Becoming consistent as a currency trader
If you are reading this article, you can consider yourself lucky. Lucky to have stumbled onto one of the few legitimate sites that talk candidly about how to become a consistent trader.
Let’s go ahead now and address what many people don’t realize until it’s too late: trading is hard. Like really, really hard. Anyone who tells you otherwise is either trying to sell you something or is just plain naive.
Luckily though, there are people like us who do want to learn how to trade currencies. So if that’s your cup of tea, I suggest we continue. We will attempt to make sense out of what seems like a very hopeless endeavour and turn it into an achievable goal- becoming at least somewhat consistent in our currency trading.

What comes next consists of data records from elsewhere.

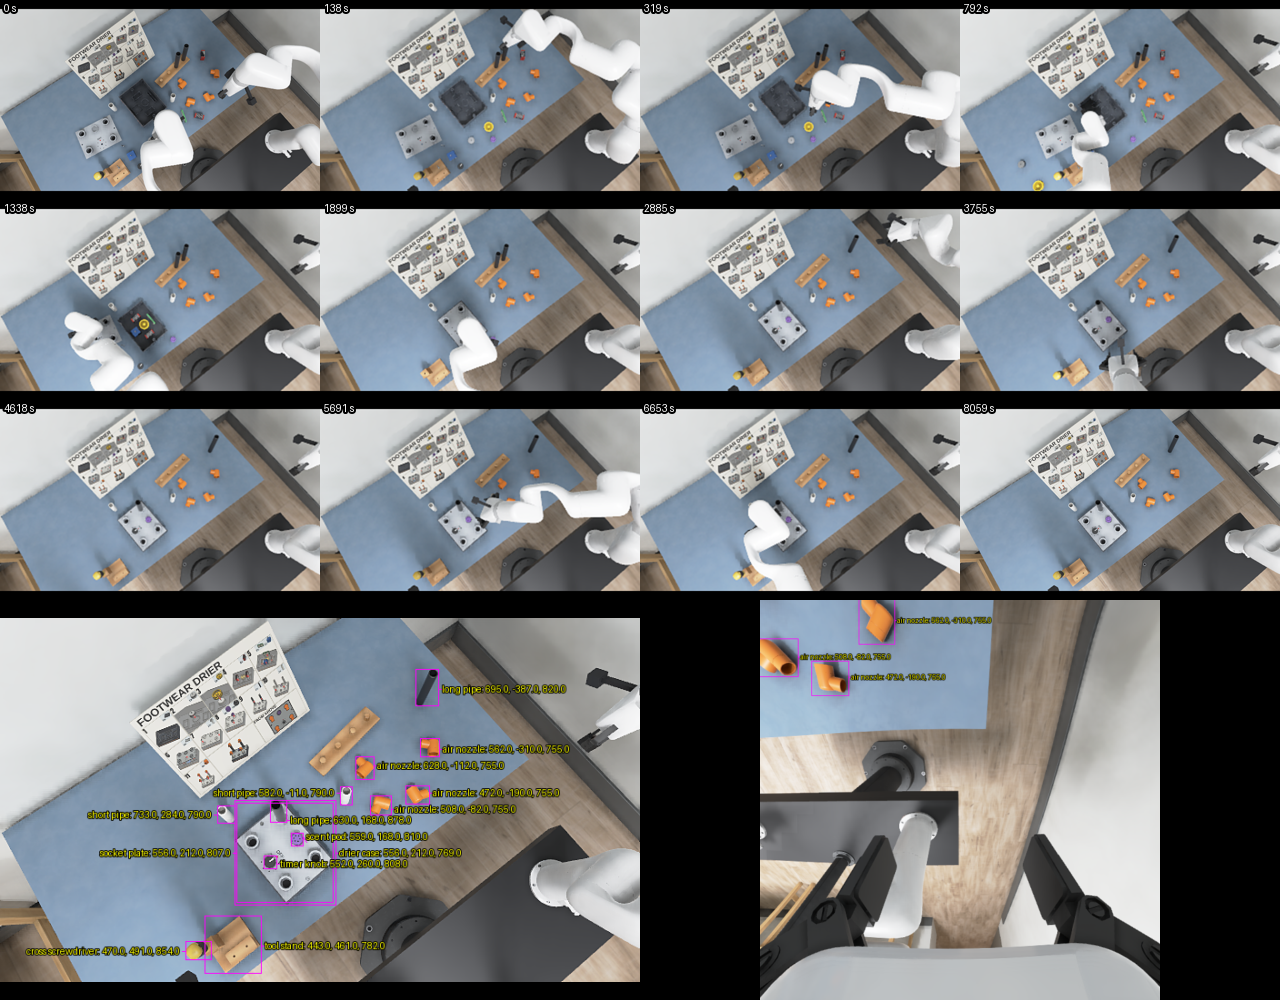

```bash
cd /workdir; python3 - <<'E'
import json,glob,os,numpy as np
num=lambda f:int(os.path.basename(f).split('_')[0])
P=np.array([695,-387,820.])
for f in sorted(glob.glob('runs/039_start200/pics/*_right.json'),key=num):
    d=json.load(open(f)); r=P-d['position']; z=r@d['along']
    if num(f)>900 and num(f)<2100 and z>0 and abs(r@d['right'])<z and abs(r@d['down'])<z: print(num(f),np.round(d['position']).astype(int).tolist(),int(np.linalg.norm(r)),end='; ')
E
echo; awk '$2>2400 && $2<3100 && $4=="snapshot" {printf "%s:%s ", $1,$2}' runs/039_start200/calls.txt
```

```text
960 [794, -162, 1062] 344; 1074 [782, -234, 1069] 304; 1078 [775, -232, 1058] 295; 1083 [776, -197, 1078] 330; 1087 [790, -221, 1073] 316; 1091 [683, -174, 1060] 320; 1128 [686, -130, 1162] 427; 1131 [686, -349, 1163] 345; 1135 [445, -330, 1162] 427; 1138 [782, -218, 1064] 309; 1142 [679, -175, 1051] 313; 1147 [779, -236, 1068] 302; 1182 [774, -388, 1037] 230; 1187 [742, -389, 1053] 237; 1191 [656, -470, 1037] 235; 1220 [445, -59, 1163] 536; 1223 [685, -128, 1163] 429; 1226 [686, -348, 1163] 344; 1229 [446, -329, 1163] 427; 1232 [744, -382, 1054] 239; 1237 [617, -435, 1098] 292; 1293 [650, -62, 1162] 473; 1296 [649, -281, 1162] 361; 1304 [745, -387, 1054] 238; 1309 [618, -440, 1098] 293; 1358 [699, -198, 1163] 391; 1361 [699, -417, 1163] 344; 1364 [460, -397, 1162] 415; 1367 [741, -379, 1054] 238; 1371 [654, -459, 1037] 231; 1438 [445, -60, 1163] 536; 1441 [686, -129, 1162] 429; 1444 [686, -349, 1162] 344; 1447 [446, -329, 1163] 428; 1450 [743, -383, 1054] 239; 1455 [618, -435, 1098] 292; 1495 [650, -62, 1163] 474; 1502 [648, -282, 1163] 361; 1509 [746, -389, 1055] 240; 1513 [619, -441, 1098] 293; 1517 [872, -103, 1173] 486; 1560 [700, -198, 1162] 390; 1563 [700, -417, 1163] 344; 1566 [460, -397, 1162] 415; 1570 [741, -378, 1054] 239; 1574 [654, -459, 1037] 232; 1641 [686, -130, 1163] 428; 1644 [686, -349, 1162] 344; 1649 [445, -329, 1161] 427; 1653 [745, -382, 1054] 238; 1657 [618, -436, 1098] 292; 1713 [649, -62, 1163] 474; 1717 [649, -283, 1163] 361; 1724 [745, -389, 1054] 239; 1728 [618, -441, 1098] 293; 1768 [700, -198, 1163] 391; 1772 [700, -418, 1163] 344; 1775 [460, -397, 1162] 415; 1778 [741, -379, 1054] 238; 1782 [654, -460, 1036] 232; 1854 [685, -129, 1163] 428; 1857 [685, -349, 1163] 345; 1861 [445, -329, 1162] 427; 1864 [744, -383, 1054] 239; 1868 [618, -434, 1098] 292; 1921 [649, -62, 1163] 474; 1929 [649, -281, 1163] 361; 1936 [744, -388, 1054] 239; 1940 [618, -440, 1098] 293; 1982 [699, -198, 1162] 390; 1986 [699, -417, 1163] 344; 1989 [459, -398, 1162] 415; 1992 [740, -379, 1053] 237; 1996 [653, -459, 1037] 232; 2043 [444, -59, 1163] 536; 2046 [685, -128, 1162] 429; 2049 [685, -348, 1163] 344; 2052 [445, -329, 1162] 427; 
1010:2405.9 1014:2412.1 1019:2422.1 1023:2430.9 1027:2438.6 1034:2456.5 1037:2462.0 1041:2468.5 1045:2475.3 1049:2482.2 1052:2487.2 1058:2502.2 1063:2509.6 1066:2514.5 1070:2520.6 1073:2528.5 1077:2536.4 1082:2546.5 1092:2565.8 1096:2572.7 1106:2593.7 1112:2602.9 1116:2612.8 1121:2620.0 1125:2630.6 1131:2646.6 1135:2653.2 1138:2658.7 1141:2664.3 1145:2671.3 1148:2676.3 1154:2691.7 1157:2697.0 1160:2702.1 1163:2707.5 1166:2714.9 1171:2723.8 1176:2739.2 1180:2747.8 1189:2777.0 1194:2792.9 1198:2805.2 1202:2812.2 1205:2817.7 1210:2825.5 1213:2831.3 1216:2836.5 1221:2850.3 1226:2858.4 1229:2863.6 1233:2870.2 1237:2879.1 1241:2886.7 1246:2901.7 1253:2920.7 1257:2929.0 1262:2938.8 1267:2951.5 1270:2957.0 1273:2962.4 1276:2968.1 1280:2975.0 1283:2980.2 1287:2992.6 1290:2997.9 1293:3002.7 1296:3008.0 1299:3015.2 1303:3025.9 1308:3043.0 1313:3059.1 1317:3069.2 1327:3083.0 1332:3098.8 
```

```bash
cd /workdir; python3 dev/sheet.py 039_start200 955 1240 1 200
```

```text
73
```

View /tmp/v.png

Rules everyone should follow
We first need to begin with some plan or routine, especially regarding money management. Here are some classic rules everyone should follow:
- Never risk more than 1% of your capital per trade
- Never risk more than 2% of your capital in a single week
- Never hold a position overnight that exceeds 4% of your current account size
While these rules may seem unattainable at first, they are all doable. So how do we meet these requirements? Many different strategies will allow you to accomplish this, such as cutting your losses quickly and scaling into trades with short positions. It is not an extensive list by any means, but it does give us something to start with.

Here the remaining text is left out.